The JRP found that a number of Treaty 8 First Nations have a strong cultural attachment to the Peace River and its surrounding areas, which were “highly valued for the sustenance of their Aboriginal lifestyle”. The JRP also found that there was not any similar area that could provide for the exercise of protected Treaty 8 rights.

In August 2014 the applicant First Nations were asked to provide a written submission that stated their concerns with the project. They expressed concern over the infringement of their treaty rights and argued that the infringement required justification as outlined under the Sparrow test. The Minister did not respond to this submission. The Governor in Council (GIC) issued an Order-in-Council on October 14, 2014 in which they decided that the potential significant adverse environmental effects that are likely to ensue should the project be built were “justified in the circumstances”. This was followed by a decision statement released by the federal Minister of the Environment to allow the project to proceed.

The applicant First Nations contended that the GIC needed to consider whether the project constituted an unjustified infringement of their treaty rights before approving it. They alleged that the GIC’s failure to deal with the issue of infringement was an error of constitutional import that meant the decision could not stand. The applicants also asserted that they had a legitimate expectation that the issue of infringement would be dealt with by the GIC.


The Federal Court held that judicial review was not an appropriate vehicle for determining whether treaty rights had been infringed. The Court held that while the judicial review process is a flexible one, it is not flexible enough to deal with all issues and in all contexts, such as determining whether treaty rights have been unjustifiably infringed. The applicant First Nations argued that if they were to pursue the treaty right infringement issue through trial of a separate action their only possible remedy would be a monetary award of damages after the project was completed. However, the Court found that pursuing an action could provide a variety of remedies, including injunctive remedies, and was the proper process for determining the issue of infringement.

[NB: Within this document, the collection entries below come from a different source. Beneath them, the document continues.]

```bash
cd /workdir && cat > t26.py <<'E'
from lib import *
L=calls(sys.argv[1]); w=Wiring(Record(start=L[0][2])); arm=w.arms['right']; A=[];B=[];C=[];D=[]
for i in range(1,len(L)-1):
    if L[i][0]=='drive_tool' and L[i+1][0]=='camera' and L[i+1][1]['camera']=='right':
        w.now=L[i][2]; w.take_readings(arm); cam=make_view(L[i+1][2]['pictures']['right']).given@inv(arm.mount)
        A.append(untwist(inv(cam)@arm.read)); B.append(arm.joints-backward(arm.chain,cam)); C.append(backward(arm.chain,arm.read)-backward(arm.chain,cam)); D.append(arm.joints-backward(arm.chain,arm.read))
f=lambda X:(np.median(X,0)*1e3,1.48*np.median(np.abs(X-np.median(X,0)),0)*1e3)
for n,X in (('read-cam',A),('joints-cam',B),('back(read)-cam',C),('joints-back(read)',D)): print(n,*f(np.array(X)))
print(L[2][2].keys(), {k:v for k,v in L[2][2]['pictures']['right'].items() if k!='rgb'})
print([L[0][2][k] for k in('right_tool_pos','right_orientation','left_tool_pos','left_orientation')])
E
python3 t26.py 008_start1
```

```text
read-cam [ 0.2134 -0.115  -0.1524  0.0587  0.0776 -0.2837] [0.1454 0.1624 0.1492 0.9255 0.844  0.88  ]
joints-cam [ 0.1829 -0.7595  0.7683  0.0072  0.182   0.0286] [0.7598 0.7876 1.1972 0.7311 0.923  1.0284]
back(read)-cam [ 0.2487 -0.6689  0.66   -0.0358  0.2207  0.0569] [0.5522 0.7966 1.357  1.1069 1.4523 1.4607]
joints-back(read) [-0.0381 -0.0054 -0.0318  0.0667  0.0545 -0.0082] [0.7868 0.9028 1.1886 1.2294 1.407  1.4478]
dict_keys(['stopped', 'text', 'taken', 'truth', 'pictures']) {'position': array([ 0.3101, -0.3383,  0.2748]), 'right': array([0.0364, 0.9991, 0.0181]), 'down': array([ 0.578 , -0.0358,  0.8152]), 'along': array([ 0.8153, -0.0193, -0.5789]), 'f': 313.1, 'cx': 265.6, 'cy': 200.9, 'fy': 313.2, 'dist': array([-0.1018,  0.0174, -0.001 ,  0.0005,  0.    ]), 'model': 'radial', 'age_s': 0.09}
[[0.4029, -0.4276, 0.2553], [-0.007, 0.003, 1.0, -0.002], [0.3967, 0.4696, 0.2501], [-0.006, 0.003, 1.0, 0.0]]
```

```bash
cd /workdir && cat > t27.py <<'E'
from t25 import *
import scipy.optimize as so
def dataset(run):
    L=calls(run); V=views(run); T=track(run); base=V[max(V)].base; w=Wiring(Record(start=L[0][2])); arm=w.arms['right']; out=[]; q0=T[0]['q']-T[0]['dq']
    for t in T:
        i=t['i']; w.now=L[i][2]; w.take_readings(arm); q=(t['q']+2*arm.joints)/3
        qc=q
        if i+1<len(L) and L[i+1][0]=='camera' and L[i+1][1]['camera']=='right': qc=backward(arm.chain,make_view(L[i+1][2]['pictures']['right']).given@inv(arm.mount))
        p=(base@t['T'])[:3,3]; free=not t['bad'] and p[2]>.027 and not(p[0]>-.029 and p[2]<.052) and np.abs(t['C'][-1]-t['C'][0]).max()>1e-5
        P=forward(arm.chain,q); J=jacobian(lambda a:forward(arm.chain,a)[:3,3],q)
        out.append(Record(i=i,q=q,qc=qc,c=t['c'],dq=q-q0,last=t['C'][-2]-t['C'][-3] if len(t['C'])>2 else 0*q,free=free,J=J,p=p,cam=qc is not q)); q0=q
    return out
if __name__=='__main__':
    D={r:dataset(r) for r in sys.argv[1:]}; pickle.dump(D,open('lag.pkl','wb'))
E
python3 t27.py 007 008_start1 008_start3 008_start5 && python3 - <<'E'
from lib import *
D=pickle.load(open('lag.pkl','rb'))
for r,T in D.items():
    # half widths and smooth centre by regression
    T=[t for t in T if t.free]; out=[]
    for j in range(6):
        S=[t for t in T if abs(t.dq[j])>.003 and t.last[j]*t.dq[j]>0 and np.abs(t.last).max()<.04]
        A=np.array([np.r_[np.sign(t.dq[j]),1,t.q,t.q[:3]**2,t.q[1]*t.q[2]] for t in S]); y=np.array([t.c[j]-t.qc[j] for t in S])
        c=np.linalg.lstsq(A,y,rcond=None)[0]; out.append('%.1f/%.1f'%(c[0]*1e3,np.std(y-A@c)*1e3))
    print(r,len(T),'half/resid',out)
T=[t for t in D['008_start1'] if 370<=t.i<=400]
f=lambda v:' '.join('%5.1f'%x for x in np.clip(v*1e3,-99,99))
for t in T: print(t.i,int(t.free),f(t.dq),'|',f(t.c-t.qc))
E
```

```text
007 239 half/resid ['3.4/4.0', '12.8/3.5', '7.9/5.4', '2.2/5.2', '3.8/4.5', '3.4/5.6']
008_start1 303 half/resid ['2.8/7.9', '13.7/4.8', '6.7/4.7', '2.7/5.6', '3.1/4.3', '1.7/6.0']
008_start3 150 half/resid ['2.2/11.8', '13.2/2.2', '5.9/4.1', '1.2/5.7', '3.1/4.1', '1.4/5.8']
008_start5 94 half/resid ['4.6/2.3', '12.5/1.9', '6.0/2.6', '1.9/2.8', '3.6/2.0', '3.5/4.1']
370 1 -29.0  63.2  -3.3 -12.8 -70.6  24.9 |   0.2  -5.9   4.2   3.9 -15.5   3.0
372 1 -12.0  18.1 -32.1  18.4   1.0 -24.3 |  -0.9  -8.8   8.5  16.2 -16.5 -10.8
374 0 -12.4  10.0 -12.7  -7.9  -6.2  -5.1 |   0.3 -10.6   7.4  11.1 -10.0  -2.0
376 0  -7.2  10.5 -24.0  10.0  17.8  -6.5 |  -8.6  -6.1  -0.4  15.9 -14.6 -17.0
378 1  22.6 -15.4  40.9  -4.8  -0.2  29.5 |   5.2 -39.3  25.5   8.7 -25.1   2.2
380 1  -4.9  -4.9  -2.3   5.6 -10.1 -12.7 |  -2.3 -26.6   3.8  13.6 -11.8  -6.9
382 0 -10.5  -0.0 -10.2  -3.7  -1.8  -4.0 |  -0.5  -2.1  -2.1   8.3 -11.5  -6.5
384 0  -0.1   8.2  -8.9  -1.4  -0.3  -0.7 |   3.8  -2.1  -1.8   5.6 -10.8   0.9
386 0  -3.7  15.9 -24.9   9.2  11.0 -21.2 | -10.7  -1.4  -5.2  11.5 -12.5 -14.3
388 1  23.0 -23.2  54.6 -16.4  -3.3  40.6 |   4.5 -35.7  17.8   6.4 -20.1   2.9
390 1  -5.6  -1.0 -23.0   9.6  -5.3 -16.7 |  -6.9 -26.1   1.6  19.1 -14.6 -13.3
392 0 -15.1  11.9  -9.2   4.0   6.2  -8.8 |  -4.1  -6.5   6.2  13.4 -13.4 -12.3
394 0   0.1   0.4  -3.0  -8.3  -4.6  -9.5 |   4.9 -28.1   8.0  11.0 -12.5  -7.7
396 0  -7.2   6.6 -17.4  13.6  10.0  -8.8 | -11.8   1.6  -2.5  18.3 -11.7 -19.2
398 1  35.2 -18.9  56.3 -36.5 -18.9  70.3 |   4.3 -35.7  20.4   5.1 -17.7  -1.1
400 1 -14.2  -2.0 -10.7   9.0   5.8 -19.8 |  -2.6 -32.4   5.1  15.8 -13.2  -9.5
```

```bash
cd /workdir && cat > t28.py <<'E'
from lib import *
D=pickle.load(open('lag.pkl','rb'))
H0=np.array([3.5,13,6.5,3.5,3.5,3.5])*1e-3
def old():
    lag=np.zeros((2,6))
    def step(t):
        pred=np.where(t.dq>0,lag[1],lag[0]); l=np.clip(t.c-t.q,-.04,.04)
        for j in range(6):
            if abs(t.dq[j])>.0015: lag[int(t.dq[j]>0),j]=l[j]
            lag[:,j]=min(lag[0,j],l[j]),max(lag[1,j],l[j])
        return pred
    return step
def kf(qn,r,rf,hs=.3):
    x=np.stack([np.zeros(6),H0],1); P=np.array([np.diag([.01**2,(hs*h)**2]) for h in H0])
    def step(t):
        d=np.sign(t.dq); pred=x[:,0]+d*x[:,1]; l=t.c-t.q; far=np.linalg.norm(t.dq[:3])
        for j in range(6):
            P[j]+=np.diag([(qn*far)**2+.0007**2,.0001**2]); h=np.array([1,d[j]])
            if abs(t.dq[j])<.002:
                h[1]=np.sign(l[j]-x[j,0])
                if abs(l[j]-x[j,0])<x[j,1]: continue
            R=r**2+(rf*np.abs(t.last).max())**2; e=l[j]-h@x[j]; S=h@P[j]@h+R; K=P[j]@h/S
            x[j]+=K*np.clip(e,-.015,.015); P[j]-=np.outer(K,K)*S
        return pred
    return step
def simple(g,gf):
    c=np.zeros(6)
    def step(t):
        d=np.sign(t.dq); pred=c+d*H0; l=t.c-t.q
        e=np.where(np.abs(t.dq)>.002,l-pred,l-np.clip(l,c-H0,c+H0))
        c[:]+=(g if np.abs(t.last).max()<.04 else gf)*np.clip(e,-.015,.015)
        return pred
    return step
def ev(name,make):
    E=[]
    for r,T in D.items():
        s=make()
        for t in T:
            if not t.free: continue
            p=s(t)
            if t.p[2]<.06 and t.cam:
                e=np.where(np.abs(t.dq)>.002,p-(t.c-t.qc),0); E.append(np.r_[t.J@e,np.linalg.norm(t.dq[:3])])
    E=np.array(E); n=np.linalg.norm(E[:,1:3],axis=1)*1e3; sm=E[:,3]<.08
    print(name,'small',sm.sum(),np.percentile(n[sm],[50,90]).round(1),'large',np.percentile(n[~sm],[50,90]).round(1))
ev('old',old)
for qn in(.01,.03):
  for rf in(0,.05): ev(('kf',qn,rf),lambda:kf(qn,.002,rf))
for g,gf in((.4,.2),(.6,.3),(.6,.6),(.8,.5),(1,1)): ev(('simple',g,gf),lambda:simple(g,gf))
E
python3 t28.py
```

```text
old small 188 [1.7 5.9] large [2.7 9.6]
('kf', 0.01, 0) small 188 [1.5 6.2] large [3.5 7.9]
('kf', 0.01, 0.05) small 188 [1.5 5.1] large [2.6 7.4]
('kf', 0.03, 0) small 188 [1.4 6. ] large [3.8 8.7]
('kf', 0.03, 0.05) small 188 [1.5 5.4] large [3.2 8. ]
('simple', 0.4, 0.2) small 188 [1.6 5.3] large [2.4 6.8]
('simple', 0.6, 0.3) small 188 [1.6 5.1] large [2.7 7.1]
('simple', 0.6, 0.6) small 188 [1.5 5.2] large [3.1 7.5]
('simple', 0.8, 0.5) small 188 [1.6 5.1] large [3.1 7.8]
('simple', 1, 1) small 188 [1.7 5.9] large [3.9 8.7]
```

The Court went on to find that the Crown’s duty to consult the applicant First Nations was met. The Court came to this conclusion by applying the principle of good faith from the Supreme Court of Canada’s decision in Haida Nation, which held that the Crown does not have a duty to reach agreement so long as it undertakes a meaningful process of consultation. Both parties agreed that the seriousness of the potential impact of this project on the applicants’ treaty rights gave rise to a duty on the part of the Crown to engage in deep consultation; however, the applicant First Nations contended that the Crown failed to consider the infringement of their treaty rights and thus never reached the threshold for deep consultation.

The Court held that it was sufficient for the Crown to consider the applicants’ rights and the project’s negative impacts on those rights and assess the cumulative effects of the prior existing two dams on the applicants’ historic rights. The Crown did not need to determine whether the applicants’ treaty rights were infringed. The Court held that the GIC considered BC Hydro’s good faith efforts to consult the applicant First Nations and the Crown attempted to engage in a dialogue with the applicants to address mitigation and measures to be taken following issuance of the JRP report, but was rebuffed by the applicants as they had decided that not proceeding with the project was the only viable solution. The Court found that this decision was reached after the consideration of extensive input from the public, government agencies and Aboriginal peoples, including the applicants, throughout the multi-stage process of the environmental assessment of this project. The Court held that the Crown had made good faith efforts to understand the concerns of the applicants and these were reasonably considered by the GIC and the Minister of Environment in approving the project.